There’s been a lot of correction happening in the industry, coupled with a good deal of uncertainty. A category that has effectively trained consumers to anticipate annual spec updates is also understandably having difficult moving older models. Device makers will press on, of course, adopting a range of different strategies to cope with the crunch.

Image Credits: Canalys

Samsung fared the best, maintaining the top spot with 21% of the market. The company has shifted much of its focus to the budget-tier A-Series – after all, people still need phones, even if inflation and uncertainty have made purchasing $1,000 flagships largely untenable. On the flip side (so to speak), the company is also continuing to push its pricey foldable strategy as the way forward.
Samsung is expected to announce a pair of new devices next month. The company says it shipped nearly 10 million foldables in 2021 alone.

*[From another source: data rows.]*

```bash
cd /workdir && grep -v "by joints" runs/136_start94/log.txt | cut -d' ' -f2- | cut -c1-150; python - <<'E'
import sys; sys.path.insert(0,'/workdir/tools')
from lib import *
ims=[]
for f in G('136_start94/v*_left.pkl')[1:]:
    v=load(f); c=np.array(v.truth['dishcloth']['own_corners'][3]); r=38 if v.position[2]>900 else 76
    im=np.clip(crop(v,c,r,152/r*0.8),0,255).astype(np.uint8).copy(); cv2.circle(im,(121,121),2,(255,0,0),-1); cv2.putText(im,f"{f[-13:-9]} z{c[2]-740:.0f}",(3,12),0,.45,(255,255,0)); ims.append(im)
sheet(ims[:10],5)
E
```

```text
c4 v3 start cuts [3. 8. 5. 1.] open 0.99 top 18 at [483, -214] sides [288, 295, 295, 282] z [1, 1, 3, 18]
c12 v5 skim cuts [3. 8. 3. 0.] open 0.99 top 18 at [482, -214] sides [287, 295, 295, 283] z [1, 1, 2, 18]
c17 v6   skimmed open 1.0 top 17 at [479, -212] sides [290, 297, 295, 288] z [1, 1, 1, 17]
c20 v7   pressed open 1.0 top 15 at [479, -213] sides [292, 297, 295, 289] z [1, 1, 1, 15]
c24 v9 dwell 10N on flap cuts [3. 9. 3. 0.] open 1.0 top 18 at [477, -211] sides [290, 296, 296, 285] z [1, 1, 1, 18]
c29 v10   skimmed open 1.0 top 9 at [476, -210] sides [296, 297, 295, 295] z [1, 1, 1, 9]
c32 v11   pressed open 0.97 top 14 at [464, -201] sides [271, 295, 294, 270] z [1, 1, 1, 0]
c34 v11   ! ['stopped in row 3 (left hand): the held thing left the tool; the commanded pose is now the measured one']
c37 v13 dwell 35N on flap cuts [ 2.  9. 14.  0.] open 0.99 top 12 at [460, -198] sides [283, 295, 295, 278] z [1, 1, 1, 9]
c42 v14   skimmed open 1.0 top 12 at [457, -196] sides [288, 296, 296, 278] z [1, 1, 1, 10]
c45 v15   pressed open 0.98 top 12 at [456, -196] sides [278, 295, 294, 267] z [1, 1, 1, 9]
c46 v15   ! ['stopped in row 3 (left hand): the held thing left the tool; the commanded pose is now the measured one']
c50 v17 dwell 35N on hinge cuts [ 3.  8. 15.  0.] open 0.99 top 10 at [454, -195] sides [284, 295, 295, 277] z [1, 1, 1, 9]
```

Apple, meanwhile, has held onto second on the lasting strength of the iPhone brand. The iPhone 13 defied expectations as the company highlighted a slight revenue increase in last night’s earnings report, defying broader economic headwinds. A good indication, perhaps, for remaining consumer confidence, in spite of macro trends. Earlier this week, a report noted that the Chinese market saw a sharp 14.2% decline in sales, owing to lockdowns and lowered consumer confidence.